Perloff to receive Washington University International Humanities Medal

$25,000 prize is largest U.S. award for the humanities

On March 12, 1938, Gabriele Mintz was awakened by her mother. Hitler’s troops had taken Austria. The family — prominent, cultured, Jewish — fled Vienna for Zurich and then the Bronx. Gabriele Mintz became Marjorie Perloff. Marjorie Perloff became one of the most influential literary critics of her generation.

Perloff

This fall, Perloff will receive the 2014 International Humanities Medal from Washington University in St. Louis. Granted biennially, the medal honors the lifetime work of a noted scholar, writer or artist who has made a significant and sustained contribution to the world of letters or the arts.

“The International Humanities Medal is largest prize from an American institution to cover the broad spectrum of the humanities,” said Jean Allman, PhD, the J.H. Hexter Professor in the Humanities and director of the Center for the Humanities in Arts & Sciences. “So one year we have a filmmaker like Ken Burns or a food writer like Michael Pollan, and another year we have a novelist like Francine Prose or Orhan Pamuk.

“This year, the unanimous choice is Marjorie Perloff,” Allman said. “She is one of the most interesting, important and acclaimed voices in her field. Her selection turns the conversation to issues of poetry, language and translation. It’s very exciting.”

Perloff will receive the medal, which is accompanied by a $25,000 prize, during a ceremony in the university’s Graham Chapel Wednesday, Oct. 22. She will speak on the topic “The Last Hapsburg Poet: Paul Celan’s Love Poetry and the Limits of Language.”

“I can’t think of another critic who has had such a profound impact on contemporary poetry,” said Mary Jo Bang, PhD, professor of English in Arts & Sciences. “Marjorie Perloff more or less translated, English-to-English, 20th-century avant-garde poetry. She made clear both its projects and its myriad strategies, and then linked that so-called ‘difficult’ work to the urgent social questions that had fueled it.

“She showed us how poetry that might seem as if it were standing apart from the present, was in fact mirroring it, often more accurately than poems that were less veiled,” Bang said.

The International Humanities Medal is generously supported by Dr. David and Phyllis Wilson Grossman. For more information, visit cenhum.artsci.wustl.edu.


Marjorie Perloff

Perloff is one of the foremost American critics of 20th- and 21st-century poetry and poetics.
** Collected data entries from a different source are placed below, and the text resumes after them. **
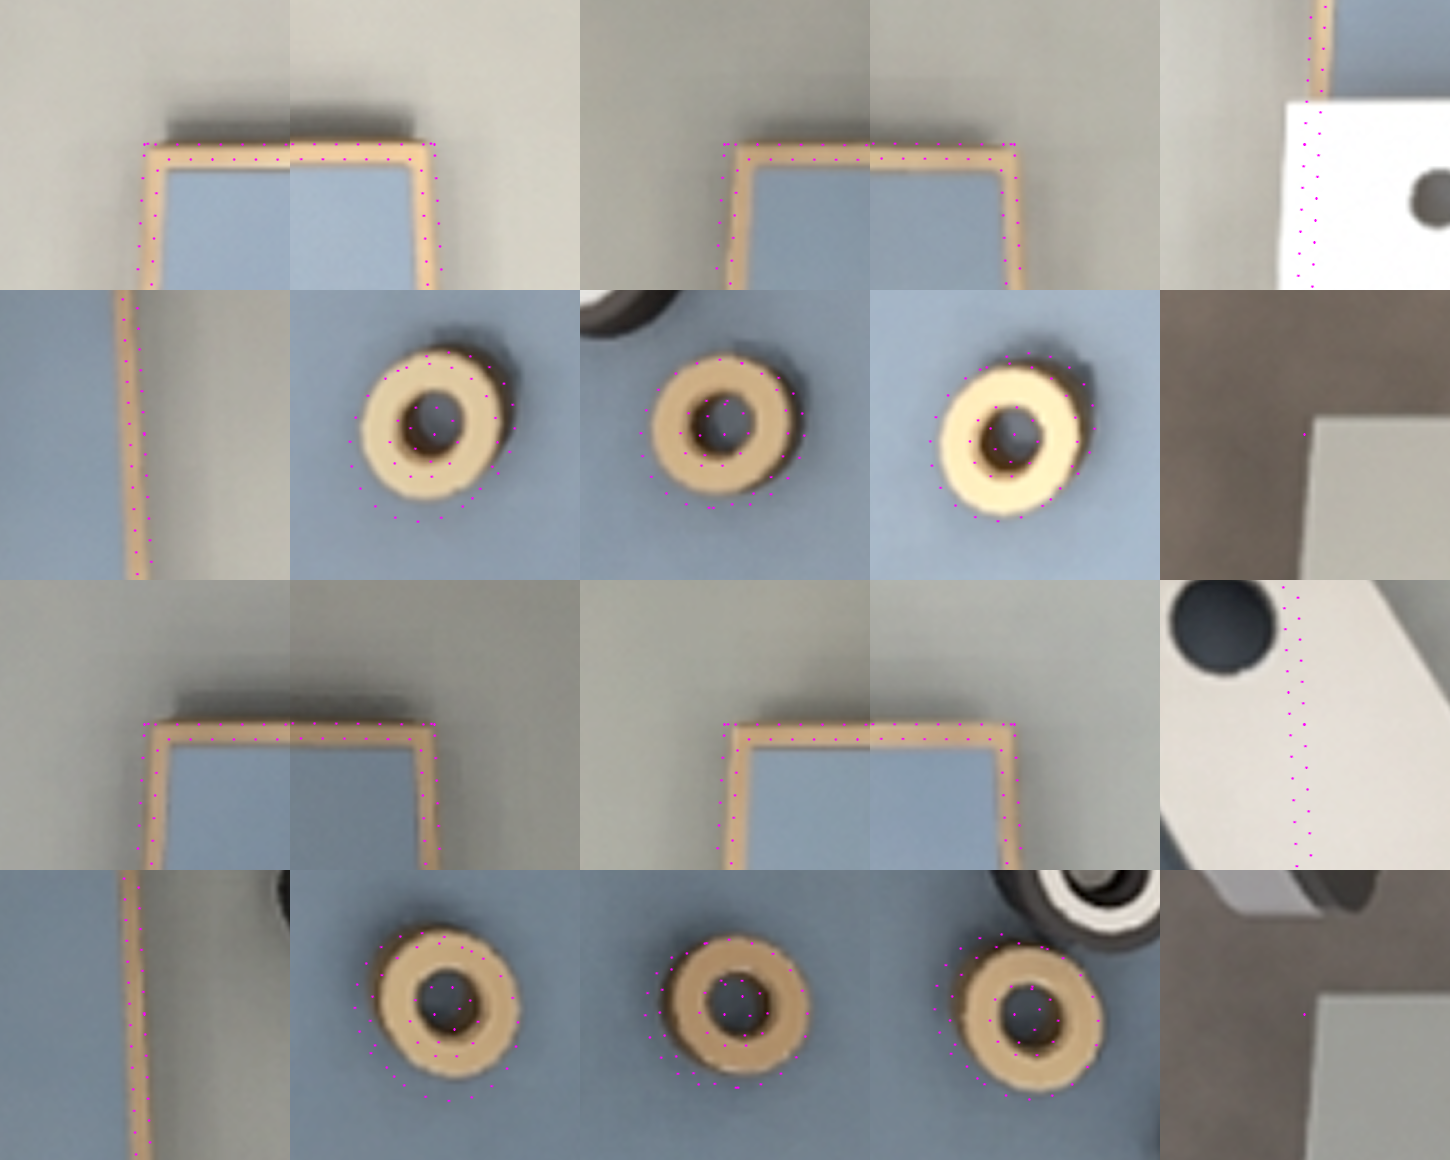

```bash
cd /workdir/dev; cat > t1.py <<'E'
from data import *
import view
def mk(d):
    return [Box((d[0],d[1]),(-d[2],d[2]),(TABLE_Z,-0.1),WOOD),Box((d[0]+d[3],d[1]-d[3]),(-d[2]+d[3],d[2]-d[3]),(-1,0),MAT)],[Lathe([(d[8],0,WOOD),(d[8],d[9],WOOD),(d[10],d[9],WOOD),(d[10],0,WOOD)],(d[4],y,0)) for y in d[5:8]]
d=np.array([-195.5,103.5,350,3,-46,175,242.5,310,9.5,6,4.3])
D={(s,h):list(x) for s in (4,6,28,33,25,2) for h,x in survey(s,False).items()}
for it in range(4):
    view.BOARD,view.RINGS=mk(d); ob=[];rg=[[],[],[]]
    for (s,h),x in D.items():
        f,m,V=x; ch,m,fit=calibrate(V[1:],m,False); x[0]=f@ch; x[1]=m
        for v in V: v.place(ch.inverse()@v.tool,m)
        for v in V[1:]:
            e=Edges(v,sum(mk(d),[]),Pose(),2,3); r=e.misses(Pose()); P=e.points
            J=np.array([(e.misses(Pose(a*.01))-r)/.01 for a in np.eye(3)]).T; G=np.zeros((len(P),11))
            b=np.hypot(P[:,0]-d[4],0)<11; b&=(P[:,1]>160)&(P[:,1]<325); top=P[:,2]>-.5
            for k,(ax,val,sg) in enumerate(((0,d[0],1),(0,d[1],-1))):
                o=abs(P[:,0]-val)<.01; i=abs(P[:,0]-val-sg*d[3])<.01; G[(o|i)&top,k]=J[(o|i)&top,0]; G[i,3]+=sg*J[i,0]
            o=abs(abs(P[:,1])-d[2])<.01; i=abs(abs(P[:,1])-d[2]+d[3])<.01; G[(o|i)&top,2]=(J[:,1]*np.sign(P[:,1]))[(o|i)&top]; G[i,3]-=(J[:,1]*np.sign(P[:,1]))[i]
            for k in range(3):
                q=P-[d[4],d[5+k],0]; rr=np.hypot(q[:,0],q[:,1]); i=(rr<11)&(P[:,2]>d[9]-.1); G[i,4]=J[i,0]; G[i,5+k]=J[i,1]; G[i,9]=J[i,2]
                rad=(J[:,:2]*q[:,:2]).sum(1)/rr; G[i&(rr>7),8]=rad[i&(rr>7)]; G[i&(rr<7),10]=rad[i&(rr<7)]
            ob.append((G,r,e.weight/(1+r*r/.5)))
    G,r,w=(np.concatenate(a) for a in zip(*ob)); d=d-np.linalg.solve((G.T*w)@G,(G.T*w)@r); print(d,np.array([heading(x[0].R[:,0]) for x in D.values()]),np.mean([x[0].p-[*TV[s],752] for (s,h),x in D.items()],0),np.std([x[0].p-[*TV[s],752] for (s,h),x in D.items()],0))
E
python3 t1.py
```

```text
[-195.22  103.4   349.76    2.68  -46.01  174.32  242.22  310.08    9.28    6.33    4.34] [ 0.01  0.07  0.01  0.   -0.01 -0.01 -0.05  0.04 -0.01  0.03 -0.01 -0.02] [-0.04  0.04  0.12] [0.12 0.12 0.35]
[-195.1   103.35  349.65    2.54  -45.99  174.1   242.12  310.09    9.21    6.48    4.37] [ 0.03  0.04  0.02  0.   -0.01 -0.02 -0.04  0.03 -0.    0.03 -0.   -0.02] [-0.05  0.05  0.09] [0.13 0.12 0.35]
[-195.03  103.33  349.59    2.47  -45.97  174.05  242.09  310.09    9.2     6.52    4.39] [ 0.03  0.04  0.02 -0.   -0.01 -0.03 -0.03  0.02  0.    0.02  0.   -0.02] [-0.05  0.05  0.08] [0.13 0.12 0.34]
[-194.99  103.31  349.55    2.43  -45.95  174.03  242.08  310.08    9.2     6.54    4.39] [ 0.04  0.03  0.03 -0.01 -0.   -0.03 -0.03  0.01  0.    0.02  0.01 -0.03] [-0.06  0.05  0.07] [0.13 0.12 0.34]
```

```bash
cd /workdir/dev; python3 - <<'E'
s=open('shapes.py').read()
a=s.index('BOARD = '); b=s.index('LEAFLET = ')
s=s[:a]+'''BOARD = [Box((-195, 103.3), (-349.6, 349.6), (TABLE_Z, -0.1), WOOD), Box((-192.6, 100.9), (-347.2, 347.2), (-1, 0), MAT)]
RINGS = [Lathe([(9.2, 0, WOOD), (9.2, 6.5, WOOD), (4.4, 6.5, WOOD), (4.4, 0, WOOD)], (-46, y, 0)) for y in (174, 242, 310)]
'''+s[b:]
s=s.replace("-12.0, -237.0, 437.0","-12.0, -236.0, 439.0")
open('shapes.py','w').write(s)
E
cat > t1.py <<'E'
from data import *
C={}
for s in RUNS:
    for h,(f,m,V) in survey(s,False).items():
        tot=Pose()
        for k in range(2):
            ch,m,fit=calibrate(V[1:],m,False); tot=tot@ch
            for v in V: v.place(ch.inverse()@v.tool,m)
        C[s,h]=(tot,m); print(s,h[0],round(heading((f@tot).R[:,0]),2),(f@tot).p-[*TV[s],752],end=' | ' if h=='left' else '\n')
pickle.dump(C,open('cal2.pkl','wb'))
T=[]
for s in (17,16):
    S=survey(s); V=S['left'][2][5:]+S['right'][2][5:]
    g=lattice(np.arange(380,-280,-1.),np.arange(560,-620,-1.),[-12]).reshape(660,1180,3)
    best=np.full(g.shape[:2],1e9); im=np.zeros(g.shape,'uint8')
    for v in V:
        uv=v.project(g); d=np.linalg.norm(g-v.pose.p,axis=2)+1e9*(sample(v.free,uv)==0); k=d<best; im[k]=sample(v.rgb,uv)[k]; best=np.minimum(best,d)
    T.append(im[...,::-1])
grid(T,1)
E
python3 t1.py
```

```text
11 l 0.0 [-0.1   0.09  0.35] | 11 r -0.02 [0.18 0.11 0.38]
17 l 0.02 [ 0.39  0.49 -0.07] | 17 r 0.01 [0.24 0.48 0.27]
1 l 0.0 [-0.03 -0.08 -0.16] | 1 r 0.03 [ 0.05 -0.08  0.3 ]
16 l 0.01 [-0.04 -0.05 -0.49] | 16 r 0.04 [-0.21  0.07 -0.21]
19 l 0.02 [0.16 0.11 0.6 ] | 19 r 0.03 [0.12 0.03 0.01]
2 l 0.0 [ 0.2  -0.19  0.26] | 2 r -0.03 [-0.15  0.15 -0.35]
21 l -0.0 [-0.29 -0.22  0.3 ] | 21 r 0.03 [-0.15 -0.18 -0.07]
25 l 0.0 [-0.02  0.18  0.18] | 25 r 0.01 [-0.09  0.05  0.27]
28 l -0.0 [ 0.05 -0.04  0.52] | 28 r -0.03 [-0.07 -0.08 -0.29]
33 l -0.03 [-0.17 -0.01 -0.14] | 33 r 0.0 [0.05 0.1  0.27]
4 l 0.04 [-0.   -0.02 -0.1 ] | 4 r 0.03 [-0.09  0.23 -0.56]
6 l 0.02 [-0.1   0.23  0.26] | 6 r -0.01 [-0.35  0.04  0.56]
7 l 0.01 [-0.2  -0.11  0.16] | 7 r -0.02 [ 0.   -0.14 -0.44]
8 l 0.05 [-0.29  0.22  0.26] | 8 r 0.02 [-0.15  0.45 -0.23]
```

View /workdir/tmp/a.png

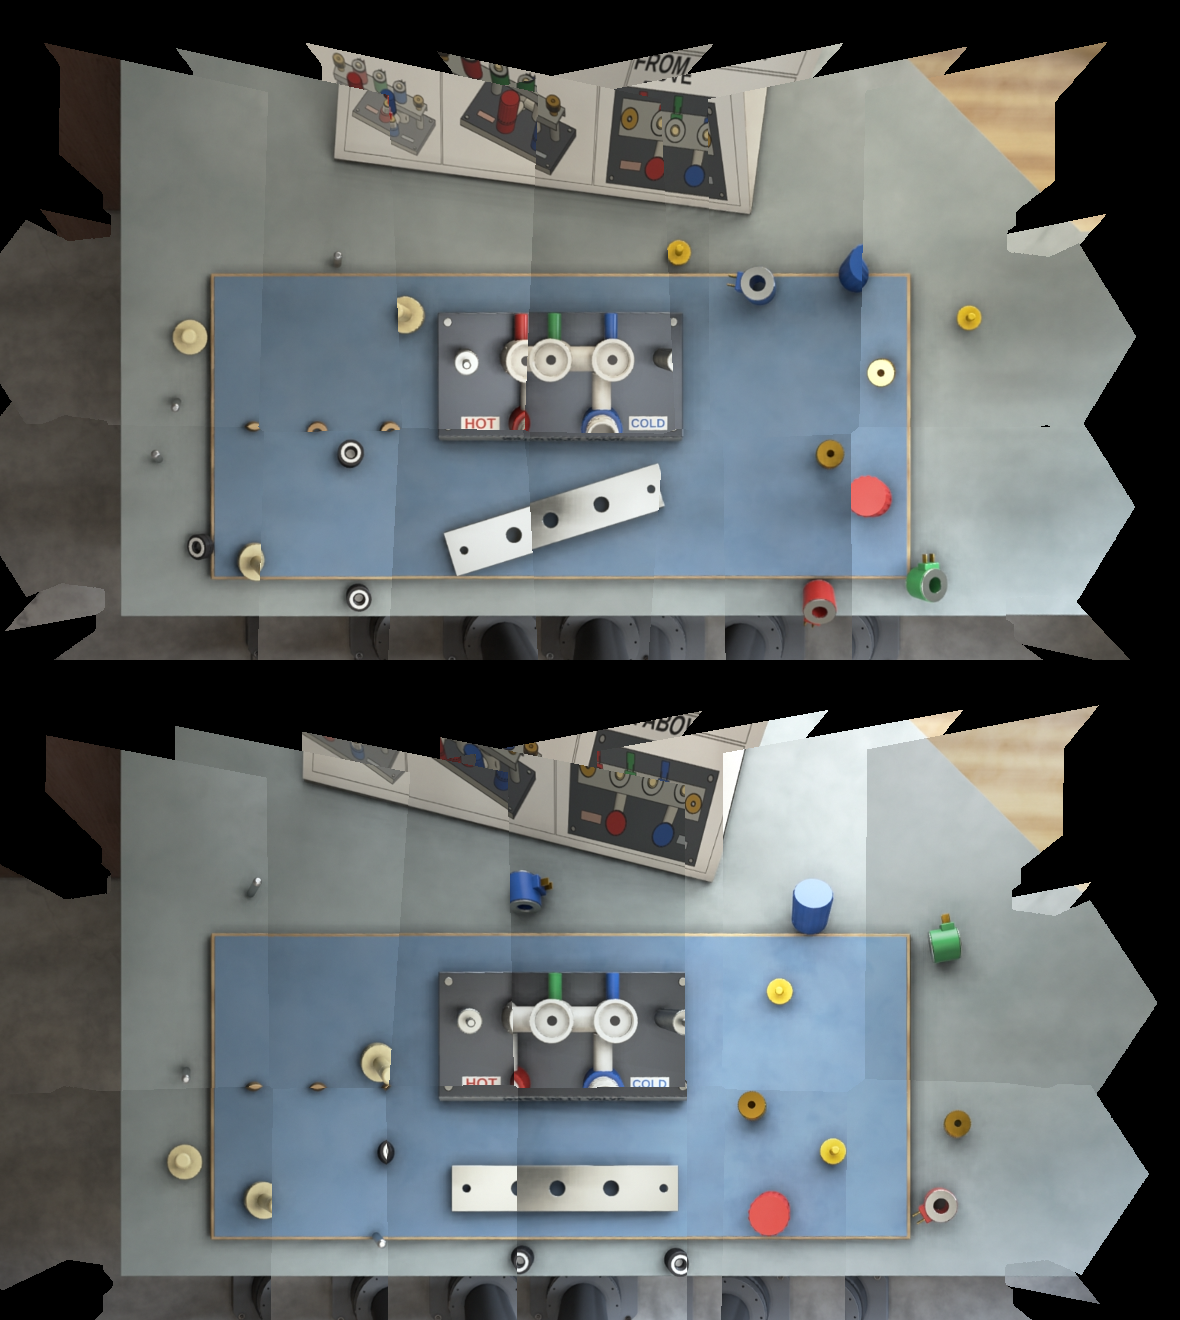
Her work has focused on the writing of experimental and avant-garde poets and relating it to the major currents of modernist and, especially, postmodernist activity in the arts, including the visual arts and cultural theory.

Underlying Perloff’s career was a question: What happens when the Viennese reverence for “high art” collides with an American democracy suspicious of “high/low” distinctions? The answers can be glimpsed in Perloff’s close attention to language; in her embrace of new and experimental forms; and in her emphasis on the importance of aesthetic pleasure and delight.

Perloff is the author of 16 books, including the influential studies “The Poetics of Indeterminacy: Rimbaud to Cage” (1981) and “Radical Artifice: Writing Poetry in the Age of Media” (1994). In 2004, she published a memoir, “The Vienna Paradox,” which explores family history and the city’s rich cultural milieu. Her most recent books are “Unoriginal Genius: Poetry by Other Means in the New Century” (2010) and “Poetics in a New Key: Interviews and Essays,” forthcoming this fall from the University of Chicago Press.

Perloff is professor emerita of English at Stanford University and the Florence R. Scott Professor of English Emerita at the University of Southern California. She is an elected fellow of the American Academy of Arts and Sciences and the American Philosophical Society.